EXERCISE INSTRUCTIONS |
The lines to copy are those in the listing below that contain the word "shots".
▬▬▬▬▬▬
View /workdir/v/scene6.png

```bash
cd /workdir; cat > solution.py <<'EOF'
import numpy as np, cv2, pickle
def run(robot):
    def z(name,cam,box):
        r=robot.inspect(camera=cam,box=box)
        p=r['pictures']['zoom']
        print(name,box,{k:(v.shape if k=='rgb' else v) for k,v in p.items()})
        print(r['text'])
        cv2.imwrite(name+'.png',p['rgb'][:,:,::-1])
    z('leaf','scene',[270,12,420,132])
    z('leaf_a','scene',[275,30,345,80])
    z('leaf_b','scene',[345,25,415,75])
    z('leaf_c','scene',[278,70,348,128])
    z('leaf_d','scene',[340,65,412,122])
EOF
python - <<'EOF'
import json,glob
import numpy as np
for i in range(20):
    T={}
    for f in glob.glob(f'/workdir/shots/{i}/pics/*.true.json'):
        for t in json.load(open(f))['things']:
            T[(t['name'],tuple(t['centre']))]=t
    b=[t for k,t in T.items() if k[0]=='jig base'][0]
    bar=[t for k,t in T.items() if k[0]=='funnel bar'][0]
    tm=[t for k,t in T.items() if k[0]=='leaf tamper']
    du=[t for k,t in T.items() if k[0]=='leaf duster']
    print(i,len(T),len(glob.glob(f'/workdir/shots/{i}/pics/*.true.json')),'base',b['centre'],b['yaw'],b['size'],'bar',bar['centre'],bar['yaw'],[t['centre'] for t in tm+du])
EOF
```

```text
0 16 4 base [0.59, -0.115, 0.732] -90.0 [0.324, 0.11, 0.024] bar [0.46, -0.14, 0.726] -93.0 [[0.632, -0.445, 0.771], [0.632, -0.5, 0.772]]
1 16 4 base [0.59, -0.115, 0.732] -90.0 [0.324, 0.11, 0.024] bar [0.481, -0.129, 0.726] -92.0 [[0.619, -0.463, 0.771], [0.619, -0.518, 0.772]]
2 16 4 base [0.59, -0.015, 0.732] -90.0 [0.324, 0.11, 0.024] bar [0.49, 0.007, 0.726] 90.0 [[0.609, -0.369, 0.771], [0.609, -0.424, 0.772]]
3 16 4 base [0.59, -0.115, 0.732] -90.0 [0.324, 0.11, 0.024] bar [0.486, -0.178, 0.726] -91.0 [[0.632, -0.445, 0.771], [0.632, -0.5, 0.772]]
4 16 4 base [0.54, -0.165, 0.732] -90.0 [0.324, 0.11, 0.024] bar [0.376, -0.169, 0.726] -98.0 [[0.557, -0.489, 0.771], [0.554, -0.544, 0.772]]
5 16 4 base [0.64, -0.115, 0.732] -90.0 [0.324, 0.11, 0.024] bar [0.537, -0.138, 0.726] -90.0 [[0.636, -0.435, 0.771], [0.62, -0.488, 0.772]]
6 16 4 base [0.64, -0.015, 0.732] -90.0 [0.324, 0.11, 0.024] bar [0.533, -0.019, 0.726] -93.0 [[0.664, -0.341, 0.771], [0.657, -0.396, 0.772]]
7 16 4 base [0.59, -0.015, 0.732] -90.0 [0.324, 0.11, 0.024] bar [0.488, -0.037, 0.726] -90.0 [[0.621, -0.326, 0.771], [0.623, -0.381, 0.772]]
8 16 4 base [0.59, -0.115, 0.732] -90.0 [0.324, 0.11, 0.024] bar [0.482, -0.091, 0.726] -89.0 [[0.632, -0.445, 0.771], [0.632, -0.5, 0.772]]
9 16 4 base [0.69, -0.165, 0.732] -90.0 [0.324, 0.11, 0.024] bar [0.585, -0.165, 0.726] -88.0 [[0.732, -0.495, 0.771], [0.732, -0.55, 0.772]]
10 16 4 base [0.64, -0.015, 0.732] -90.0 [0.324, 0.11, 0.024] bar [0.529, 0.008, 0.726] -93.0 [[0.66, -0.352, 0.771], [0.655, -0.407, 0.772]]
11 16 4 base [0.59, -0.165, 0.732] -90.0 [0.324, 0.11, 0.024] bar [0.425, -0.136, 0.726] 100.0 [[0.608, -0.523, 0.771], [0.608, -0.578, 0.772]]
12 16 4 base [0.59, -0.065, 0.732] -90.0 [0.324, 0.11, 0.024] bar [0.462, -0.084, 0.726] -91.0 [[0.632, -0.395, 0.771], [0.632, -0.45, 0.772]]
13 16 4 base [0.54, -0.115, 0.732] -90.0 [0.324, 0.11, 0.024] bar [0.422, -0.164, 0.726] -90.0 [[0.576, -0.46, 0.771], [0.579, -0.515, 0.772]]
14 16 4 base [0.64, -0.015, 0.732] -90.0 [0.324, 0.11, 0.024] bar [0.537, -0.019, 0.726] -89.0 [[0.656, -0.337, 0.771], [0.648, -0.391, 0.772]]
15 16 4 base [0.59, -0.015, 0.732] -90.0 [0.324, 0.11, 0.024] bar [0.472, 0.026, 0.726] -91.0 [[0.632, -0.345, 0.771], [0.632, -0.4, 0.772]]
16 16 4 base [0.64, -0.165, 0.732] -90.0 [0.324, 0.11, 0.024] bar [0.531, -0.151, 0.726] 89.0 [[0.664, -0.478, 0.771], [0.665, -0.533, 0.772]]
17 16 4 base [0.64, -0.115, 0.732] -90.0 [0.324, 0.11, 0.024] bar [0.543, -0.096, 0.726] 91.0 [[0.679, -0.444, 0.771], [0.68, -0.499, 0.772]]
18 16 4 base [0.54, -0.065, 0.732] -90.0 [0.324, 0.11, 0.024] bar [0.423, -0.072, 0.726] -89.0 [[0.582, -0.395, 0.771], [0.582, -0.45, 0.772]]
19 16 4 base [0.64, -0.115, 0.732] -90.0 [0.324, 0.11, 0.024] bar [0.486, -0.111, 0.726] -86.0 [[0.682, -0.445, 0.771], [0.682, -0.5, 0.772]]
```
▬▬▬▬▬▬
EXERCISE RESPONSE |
    for f in glob.glob(f'/workdir/shots/{i}/pics/*.true.json'):
    print(i,len(T),len(glob.glob(f'/workdir/shots/{i}/pics/*.true.json')),'base',b['centre'],b['yaw'],b['size'],'bar',bar['centre'],bar['yaw'],[t['centre'] for t in tm+du])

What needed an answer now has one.